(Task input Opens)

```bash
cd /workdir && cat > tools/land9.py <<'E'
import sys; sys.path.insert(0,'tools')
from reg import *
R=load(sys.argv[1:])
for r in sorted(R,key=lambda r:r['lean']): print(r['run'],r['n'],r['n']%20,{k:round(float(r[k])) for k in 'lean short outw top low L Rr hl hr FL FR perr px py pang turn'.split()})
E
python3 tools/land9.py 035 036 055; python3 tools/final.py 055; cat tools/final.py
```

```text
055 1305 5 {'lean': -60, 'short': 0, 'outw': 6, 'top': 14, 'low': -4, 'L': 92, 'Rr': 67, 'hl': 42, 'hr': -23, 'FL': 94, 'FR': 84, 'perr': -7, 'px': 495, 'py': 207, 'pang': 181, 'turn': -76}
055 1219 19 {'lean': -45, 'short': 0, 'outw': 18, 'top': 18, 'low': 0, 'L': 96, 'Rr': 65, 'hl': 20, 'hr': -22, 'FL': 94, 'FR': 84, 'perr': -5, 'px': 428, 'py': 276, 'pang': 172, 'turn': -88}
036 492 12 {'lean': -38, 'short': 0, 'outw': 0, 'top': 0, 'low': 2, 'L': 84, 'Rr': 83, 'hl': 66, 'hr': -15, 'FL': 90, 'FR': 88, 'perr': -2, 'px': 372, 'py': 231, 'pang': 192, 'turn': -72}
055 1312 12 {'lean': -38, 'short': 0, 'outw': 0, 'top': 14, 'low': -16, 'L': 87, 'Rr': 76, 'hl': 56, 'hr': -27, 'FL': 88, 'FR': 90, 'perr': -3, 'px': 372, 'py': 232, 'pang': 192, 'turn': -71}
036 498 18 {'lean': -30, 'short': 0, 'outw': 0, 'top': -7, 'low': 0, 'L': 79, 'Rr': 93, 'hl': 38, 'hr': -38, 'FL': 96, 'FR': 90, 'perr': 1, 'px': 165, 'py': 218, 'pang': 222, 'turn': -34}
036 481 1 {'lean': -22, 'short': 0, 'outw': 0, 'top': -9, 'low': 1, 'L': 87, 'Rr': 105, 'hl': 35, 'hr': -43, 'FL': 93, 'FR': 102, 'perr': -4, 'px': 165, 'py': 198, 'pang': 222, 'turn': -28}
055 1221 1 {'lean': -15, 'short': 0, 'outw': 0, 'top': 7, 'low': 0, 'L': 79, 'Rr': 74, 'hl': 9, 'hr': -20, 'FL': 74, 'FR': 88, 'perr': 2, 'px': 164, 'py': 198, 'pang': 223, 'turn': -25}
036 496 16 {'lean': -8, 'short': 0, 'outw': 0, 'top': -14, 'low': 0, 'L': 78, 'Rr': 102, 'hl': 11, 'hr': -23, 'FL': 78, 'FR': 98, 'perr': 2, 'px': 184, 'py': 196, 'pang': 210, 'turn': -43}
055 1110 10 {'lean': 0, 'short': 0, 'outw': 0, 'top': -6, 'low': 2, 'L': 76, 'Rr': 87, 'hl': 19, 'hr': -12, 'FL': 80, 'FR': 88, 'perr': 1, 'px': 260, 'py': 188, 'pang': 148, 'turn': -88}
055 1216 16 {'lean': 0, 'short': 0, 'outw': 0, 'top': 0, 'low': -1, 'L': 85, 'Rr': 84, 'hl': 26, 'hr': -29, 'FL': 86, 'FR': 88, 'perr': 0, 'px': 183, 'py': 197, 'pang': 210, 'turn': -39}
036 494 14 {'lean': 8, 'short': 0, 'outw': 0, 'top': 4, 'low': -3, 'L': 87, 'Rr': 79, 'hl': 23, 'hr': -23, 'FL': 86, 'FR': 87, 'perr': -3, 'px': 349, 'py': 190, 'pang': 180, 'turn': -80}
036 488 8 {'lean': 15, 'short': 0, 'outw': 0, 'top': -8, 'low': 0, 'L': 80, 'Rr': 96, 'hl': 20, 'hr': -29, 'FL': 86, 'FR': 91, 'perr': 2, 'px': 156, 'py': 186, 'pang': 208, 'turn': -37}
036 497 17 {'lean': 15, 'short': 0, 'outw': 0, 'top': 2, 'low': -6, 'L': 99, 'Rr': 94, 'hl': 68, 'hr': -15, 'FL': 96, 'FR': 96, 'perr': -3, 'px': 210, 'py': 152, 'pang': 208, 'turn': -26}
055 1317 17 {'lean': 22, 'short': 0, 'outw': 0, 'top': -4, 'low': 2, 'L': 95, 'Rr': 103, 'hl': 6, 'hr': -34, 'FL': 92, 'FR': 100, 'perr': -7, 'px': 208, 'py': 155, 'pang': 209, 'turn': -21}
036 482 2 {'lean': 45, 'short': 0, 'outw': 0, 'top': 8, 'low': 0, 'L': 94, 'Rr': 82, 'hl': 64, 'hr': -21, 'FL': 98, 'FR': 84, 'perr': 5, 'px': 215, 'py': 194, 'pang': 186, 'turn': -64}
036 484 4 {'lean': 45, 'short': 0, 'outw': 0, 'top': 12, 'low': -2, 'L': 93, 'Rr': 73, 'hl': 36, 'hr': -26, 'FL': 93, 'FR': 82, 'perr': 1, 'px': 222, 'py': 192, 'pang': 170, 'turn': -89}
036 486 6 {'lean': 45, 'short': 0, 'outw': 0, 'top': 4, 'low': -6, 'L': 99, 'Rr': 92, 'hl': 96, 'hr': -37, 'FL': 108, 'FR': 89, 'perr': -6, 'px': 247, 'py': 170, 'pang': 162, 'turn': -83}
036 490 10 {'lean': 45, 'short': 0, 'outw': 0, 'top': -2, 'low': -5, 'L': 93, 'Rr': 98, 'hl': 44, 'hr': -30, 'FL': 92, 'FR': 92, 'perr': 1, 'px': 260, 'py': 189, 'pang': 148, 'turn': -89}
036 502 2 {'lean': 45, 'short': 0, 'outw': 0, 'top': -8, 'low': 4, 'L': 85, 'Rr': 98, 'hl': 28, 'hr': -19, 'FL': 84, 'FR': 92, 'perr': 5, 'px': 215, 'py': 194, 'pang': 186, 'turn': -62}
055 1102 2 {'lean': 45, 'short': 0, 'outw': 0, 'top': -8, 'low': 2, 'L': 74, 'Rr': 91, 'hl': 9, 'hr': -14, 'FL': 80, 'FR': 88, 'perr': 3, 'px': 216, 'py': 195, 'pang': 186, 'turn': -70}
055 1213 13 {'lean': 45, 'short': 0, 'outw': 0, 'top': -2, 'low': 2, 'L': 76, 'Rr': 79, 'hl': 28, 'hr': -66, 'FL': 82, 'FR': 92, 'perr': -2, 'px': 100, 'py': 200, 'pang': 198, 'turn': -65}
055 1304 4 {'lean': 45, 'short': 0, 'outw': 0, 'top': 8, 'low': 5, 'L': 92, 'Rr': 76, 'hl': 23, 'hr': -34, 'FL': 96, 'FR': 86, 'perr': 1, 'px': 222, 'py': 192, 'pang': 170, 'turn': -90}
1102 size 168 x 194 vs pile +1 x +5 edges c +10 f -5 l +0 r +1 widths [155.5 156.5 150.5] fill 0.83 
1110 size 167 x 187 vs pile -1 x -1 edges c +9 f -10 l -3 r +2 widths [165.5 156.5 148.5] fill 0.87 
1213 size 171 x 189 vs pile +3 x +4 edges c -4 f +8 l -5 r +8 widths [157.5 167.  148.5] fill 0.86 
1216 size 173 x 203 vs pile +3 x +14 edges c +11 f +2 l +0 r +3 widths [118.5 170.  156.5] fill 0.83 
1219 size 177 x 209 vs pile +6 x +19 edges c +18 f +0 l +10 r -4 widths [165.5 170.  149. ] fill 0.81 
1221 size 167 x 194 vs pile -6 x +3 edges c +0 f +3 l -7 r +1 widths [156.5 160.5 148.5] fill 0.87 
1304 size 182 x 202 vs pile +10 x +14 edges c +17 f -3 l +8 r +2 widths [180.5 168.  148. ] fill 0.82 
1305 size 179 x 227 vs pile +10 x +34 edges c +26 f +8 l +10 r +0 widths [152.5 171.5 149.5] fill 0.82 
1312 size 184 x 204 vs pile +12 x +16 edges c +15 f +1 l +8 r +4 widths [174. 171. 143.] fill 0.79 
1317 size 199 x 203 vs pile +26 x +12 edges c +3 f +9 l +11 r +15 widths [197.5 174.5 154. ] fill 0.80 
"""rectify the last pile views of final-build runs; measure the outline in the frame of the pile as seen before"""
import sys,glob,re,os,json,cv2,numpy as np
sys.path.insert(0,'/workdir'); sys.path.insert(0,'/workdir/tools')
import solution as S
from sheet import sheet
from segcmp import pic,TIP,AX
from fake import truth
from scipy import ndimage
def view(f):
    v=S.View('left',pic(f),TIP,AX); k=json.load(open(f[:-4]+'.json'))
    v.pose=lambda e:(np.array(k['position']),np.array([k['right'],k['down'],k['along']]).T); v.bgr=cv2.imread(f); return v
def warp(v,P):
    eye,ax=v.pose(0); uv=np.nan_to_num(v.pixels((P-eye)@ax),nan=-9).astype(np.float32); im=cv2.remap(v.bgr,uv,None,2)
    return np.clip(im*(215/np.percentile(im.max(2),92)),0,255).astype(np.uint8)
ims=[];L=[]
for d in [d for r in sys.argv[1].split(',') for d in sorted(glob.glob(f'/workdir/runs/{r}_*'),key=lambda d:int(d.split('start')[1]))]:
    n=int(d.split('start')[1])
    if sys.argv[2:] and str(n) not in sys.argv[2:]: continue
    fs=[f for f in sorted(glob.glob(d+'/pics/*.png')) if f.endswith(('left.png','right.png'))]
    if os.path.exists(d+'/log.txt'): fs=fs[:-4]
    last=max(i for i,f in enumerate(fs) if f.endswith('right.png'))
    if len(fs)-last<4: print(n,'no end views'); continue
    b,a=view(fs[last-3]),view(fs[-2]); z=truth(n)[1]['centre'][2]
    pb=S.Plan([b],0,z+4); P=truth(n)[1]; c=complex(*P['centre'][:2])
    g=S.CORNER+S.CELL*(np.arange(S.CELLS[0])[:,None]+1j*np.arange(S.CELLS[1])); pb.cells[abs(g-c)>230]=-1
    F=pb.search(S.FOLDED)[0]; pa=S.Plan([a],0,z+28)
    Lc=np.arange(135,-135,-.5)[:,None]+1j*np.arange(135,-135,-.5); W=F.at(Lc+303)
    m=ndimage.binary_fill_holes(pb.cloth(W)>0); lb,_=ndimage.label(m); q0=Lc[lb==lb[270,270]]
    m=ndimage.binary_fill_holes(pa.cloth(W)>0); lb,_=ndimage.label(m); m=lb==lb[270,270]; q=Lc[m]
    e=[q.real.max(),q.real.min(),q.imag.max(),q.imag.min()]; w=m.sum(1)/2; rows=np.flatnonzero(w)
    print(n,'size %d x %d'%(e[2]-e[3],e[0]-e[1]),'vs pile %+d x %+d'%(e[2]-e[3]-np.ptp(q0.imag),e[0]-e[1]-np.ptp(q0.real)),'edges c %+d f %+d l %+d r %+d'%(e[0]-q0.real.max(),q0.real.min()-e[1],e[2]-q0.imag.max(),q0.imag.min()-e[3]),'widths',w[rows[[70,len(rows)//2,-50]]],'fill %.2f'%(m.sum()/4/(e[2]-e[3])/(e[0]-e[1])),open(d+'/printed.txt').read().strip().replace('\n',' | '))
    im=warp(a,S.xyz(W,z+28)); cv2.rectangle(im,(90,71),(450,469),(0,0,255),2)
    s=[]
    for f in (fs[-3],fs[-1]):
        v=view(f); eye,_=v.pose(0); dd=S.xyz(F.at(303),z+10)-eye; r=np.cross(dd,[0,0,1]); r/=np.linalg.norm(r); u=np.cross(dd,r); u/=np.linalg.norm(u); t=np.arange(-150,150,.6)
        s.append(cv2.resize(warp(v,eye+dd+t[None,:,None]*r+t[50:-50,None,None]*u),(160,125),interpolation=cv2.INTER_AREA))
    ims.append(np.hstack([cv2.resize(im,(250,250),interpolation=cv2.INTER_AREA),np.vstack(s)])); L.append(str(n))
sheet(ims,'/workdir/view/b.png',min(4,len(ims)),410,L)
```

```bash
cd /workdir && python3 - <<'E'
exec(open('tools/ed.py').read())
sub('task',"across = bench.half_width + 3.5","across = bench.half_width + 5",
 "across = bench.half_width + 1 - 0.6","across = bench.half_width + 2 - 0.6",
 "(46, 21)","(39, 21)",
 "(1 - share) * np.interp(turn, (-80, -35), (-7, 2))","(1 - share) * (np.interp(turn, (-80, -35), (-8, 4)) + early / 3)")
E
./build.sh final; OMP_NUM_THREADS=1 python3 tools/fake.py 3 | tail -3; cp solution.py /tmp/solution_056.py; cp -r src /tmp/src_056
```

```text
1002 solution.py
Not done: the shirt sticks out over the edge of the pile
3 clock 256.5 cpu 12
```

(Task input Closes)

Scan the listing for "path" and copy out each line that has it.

import sys; sys.path.insert(0,'tools')
sys.path.insert(0,'/workdir'); sys.path.insert(0,'/workdir/tools')
    if os.path.exists(d+'/log.txt'): fs=fs[:-4]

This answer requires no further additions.